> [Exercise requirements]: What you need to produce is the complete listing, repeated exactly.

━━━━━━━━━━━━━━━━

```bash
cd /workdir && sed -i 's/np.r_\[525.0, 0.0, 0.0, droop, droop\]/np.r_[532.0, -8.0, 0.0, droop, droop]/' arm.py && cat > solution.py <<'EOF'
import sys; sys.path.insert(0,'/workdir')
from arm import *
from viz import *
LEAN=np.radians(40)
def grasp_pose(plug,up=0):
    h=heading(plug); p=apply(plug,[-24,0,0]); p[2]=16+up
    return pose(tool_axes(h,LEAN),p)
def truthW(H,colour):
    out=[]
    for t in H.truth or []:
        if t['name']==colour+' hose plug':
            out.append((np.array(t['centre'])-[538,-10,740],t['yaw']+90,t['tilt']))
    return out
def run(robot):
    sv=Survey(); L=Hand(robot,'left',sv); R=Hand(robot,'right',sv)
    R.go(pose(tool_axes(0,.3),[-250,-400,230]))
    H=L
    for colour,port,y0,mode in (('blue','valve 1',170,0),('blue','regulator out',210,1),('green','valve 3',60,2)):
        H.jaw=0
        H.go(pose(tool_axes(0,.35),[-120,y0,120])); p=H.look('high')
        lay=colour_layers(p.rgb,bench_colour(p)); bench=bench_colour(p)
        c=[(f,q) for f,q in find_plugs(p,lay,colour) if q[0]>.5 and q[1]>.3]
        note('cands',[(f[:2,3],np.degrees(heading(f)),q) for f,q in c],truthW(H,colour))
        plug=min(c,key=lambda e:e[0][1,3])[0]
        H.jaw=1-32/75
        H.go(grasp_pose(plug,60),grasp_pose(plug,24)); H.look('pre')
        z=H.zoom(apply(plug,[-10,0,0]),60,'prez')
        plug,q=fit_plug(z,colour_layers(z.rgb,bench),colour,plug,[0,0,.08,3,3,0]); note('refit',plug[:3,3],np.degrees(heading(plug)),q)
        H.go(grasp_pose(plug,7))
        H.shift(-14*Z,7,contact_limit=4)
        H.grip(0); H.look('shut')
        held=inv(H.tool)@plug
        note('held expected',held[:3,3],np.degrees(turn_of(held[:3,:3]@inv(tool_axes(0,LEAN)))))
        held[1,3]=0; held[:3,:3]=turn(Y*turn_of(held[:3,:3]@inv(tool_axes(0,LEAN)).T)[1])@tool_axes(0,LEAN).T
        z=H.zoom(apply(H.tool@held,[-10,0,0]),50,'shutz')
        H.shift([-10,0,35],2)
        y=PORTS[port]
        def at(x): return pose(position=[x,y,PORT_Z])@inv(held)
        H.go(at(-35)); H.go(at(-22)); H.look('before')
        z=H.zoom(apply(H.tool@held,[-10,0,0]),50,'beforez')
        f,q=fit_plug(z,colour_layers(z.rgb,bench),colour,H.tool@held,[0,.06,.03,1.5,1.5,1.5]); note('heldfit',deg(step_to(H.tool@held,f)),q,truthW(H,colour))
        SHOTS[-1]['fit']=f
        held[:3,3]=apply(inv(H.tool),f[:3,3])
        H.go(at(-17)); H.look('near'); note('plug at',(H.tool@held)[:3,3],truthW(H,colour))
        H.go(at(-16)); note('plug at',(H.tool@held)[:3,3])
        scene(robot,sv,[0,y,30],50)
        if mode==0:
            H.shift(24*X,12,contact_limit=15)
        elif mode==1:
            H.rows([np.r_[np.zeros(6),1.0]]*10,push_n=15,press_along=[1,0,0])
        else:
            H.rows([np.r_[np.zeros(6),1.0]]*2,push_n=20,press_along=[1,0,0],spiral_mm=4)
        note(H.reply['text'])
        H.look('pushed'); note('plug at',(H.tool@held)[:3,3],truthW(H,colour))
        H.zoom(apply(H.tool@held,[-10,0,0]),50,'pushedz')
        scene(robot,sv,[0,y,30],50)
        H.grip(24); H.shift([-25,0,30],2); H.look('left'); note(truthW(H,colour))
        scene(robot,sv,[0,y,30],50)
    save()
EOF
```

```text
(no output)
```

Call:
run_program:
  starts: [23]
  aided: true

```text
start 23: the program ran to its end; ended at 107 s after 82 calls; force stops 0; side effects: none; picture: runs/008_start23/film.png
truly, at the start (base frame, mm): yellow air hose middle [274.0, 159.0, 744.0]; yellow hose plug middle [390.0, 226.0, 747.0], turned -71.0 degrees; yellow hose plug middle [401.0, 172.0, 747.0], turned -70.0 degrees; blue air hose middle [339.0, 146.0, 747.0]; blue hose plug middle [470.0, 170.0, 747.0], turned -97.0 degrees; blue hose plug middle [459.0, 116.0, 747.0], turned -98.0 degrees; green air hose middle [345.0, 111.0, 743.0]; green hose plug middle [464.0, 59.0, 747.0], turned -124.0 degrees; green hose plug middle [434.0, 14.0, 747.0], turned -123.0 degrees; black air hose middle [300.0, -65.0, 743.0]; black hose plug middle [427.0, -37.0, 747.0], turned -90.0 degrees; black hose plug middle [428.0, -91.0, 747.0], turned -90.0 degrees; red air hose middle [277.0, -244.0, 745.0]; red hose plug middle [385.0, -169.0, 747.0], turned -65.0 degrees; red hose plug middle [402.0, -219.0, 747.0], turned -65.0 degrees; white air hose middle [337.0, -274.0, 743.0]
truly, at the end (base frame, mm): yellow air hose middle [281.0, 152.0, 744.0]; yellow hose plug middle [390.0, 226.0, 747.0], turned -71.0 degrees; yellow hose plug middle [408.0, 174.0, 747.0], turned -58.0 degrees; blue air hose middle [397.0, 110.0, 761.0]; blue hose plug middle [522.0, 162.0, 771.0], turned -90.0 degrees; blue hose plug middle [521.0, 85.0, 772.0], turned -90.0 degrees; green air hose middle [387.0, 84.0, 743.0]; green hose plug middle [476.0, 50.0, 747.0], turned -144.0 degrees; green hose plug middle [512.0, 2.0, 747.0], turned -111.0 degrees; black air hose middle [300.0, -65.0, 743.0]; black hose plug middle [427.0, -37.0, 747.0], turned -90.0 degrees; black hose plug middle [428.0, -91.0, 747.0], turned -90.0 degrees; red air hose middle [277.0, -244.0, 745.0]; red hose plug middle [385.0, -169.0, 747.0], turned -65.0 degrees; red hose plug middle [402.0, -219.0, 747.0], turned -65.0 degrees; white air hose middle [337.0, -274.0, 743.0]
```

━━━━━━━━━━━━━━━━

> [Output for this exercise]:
```bash
cd /workdir && sed -i 's/np.r_\[525.0, 0.0, 0.0, droop, droop\]/np.r_[532.0, -8.0, 0.0, droop, droop]/' arm.py && cat > solution.py <<'EOF'
import sys; sys.path.insert(0,'/workdir')
from arm import *
from viz import *
LEAN=np.radians(40)
def grasp_pose(plug,up=0):
    h=heading(plug); p=apply(plug,[-24,0,0]); p[2]=16+up
    return pose(tool_axes(h,LEAN),p)
def truthW(H,colour):
    out=[]
    for t in H.truth or []:
        if t['name']==colour+' hose plug':
            out.append((np.array(t['centre'])-[538,-10,740],t['yaw']+90,t['tilt']))
    return out
def run(robot):
    sv=Survey(); L=Hand(robot,'left',sv); R=Hand(robot,'right',sv)
    R.go(pose(tool_axes(0,.3),[-250,-400,230]))
    H=L
    for colour,port,y0,mode in (('blue','valve 1',170,0),('blue','regulator out',210,1),('green','valve 3',60,2)):
        H.jaw=0
        H.go(pose(tool_axes(0,.35),[-120,y0,120])); p=H.look('high')
        lay=colour_layers(p.rgb,bench_colour(p)); bench=bench_colour(p)
        c=[(f,q) for f,q in find_plugs(p,lay,colour) if q[0]>.5 and q[1]>.3]
        note('cands',[(f[:2,3],np.degrees(heading(f)),q) for f,q in c],truthW(H,colour))
        plug=min(c,key=lambda e:e[0][1,3])[0]
        H.jaw=1-32/75
        H.go(grasp_pose(plug,60),grasp_pose(plug,24)); H.look('pre')
        z=H.zoom(apply(plug,[-10,0,0]),60,'prez')
        plug,q=fit_plug(z,colour_layers(z.rgb,bench),colour,plug,[0,0,.08,3,3,0]); note('refit',plug[:3,3],np.degrees(heading(plug)),q)
        H.go(grasp_pose(plug,7))
        H.shift(-14*Z,7,contact_limit=4)
        H.grip(0); H.look('shut')
        held=inv(H.tool)@plug
        note('held expected',held[:3,3],np.degrees(turn_of(held[:3,:3]@inv(tool_axes(0,LEAN)))))
        held[1,3]=0; held[:3,:3]=turn(Y*turn_of(held[:3,:3]@inv(tool_axes(0,LEAN)).T)[1])@tool_axes(0,LEAN).T
        z=H.zoom(apply(H.tool@held,[-10,0,0]),50,'shutz')
        H.shift([-10,0,35],2)
        y=PORTS[port]
        def at(x): return pose(position=[x,y,PORT_Z])@inv(held)
        H.go(at(-35)); H.go(at(-22)); H.look('before')
        z=H.zoom(apply(H.tool@held,[-10,0,0]),50,'beforez')
        f,q=fit_plug(z,colour_layers(z.rgb,bench),colour,H.tool@held,[0,.06,.03,1.5,1.5,1.5]); note('heldfit',deg(step_to(H.tool@held,f)),q,truthW(H,colour))
        SHOTS[-1]['fit']=f
        held[:3,3]=apply(inv(H.tool),f[:3,3])
        H.go(at(-17)); H.look('near'); note('plug at',(H.tool@held)[:3,3],truthW(H,colour))
        H.go(at(-16)); note('plug at',(H.tool@held)[:3,3])
        scene(robot,sv,[0,y,30],50)
        if mode==0:
            H.shift(24*X,12,contact_limit=15)
        elif mode==1:
            H.rows([np.r_[np.zeros(6),1.0]]*10,push_n=15,press_along=[1,0,0])
        else:
            H.rows([np.r_[np.zeros(6),1.0]]*2,push_n=20,press_along=[1,0,0],spiral_mm=4)
        note(H.reply['text'])
        H.look('pushed'); note('plug at',(H.tool@held)[:3,3],truthW(H,colour))
        H.zoom(apply(H.tool@held,[-10,0,0]),50,'pushedz')
        scene(robot,sv,[0,y,30],50)
        H.grip(24); H.shift([-25,0,30],2); H.look('left'); note(truthW(H,colour))
        scene(robot,sv,[0,y,30],50)
    save()
EOF
```

```text
(no output)
```

Call:
run_program:
  starts: [23]
  aided: true

```text
start 23: the program ran to its end; ended at 107 s after 82 calls; force stops 0; side effects: none; picture: runs/008_start23/film.png
truly, at the start (base frame, mm): yellow air hose middle [274.0, 159.0, 744.0]; yellow hose plug middle [390.0, 226.0, 747.0], turned -71.0 degrees; yellow hose plug middle [401.0, 172.0, 747.0], turned -70.0 degrees; blue air hose middle [339.0, 146.0, 747.0]; blue hose plug middle [470.0, 170.0, 747.0], turned -97.0 degrees; blue hose plug middle [459.0, 116.0, 747.0], turned -98.0 degrees; green air hose middle [345.0, 111.0, 743.0]; green hose plug middle [464.0, 59.0, 747.0], turned -124.0 degrees; green hose plug middle [434.0, 14.0, 747.0], turned -123.0 degrees; black air hose middle [300.0, -65.0, 743.0]; black hose plug middle [427.0, -37.0, 747.0], turned -90.0 degrees; black hose plug middle [428.0, -91.0, 747.0], turned -90.0 degrees; red air hose middle [277.0, -244.0, 745.0]; red hose plug middle [385.0, -169.0, 747.0], turned -65.0 degrees; red hose plug middle [402.0, -219.0, 747.0], turned -65.0 degrees; white air hose middle [337.0, -274.0, 743.0]
truly, at the end (base frame, mm): yellow air hose middle [281.0, 152.0, 744.0]; yellow hose plug middle [390.0, 226.0, 747.0], turned -71.0 degrees; yellow hose plug middle [408.0, 174.0, 747.0], turned -58.0 degrees; blue air hose middle [397.0, 110.0, 761.0]; blue hose plug middle [522.0, 162.0, 771.0], turned -90.0 degrees; blue hose plug middle [521.0, 85.0, 772.0], turned -90.0 degrees; green air hose middle [387.0, 84.0, 743.0]; green hose plug middle [476.0, 50.0, 747.0], turned -144.0 degrees; green hose plug middle [512.0, 2.0, 747.0], turned -111.0 degrees; black air hose middle [300.0, -65.0, 743.0]; black hose plug middle [427.0, -37.0, 747.0], turned -90.0 degrees; black hose plug middle [428.0, -91.0, 747.0], turned -90.0 degrees; red air hose middle [277.0, -244.0, 745.0]; red hose plug middle [385.0, -169.0, 747.0], turned -65.0 degrees; red hose plug middle [402.0, -219.0, 747.0], turned -65.0 degrees; white air hose middle [337.0, -274.0, 743.0]
```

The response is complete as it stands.